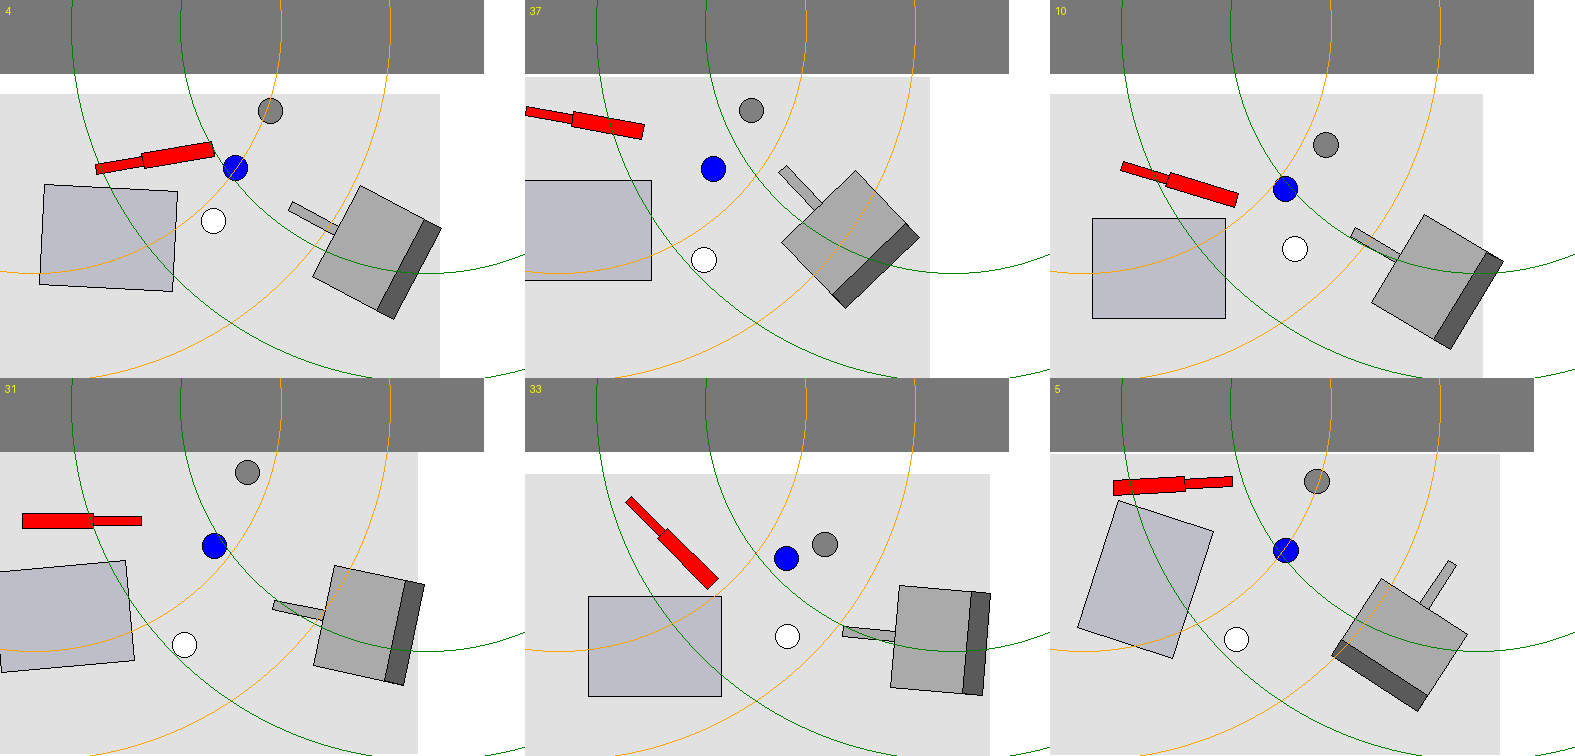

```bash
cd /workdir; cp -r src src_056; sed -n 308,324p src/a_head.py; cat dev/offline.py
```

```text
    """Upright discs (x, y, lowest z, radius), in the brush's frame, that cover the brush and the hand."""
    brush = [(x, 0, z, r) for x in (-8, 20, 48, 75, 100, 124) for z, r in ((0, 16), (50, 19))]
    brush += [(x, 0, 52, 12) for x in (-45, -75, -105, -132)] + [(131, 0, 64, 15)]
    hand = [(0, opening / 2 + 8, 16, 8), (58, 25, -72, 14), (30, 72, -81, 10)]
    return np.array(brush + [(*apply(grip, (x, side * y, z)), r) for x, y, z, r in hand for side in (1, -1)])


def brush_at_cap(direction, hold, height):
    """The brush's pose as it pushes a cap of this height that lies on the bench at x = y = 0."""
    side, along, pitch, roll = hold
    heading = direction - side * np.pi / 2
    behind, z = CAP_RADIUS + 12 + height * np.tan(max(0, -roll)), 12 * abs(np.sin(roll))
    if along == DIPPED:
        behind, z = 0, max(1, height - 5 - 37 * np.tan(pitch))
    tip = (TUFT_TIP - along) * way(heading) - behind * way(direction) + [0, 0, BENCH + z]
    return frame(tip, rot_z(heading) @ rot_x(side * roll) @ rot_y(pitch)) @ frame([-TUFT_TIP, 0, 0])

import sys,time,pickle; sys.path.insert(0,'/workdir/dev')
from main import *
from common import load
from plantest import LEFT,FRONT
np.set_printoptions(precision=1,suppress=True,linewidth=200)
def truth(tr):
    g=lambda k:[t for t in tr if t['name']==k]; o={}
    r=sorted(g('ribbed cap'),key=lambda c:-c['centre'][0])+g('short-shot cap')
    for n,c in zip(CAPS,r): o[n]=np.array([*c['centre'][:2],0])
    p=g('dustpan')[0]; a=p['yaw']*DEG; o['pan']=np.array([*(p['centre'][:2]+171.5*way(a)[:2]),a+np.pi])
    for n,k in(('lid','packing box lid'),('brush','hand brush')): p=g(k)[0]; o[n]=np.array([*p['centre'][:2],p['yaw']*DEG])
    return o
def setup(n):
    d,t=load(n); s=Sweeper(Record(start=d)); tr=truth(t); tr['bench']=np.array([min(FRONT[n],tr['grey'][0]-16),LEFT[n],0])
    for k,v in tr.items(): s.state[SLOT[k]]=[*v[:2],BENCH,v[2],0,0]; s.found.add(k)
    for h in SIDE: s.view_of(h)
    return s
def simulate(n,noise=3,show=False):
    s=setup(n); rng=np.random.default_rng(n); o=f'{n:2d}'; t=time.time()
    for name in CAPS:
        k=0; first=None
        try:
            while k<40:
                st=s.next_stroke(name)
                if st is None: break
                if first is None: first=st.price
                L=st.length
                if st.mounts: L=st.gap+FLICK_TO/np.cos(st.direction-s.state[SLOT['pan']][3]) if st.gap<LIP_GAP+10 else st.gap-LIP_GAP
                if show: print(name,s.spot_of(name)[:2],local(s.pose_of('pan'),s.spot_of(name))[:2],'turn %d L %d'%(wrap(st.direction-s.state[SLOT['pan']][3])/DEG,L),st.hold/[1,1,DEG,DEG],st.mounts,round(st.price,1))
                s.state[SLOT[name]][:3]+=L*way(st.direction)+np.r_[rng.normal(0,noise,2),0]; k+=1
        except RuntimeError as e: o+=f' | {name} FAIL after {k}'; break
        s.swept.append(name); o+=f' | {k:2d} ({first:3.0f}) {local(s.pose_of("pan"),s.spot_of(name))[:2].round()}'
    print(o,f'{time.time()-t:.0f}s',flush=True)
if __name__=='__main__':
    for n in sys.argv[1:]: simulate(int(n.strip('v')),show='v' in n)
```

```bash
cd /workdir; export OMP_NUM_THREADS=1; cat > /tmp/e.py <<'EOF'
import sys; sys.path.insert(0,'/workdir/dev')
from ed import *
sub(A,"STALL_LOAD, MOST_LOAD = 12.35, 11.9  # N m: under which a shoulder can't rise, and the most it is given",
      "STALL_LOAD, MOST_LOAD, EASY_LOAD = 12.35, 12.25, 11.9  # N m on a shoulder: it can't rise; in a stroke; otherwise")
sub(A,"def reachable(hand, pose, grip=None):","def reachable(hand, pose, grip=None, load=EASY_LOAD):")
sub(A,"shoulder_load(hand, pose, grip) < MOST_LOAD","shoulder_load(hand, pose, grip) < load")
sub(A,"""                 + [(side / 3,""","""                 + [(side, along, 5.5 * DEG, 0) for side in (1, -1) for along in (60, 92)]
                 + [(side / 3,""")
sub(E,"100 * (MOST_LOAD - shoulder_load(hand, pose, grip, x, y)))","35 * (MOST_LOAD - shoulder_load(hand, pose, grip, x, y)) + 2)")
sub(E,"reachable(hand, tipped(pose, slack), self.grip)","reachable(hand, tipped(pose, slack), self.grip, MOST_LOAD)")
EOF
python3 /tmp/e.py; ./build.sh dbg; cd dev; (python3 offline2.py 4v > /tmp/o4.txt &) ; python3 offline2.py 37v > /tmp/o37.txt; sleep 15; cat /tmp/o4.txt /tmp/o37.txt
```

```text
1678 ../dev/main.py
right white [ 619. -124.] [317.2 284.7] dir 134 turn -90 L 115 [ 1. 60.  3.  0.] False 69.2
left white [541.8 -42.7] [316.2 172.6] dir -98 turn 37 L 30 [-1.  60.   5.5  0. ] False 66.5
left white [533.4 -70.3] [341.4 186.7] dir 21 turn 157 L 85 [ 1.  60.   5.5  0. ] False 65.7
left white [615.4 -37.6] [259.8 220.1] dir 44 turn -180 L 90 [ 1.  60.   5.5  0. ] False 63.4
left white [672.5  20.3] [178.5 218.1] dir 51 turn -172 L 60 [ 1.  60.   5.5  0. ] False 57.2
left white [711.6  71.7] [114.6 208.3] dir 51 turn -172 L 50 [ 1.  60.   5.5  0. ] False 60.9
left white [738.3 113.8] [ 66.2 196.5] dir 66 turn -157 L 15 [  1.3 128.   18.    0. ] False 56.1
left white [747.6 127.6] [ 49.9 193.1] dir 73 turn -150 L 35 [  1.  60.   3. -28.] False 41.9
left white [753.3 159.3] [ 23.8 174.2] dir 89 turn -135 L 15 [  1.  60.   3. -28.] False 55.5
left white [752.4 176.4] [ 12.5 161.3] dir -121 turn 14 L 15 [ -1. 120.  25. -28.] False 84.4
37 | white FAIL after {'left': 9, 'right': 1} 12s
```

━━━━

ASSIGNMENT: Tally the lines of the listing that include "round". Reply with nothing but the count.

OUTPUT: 2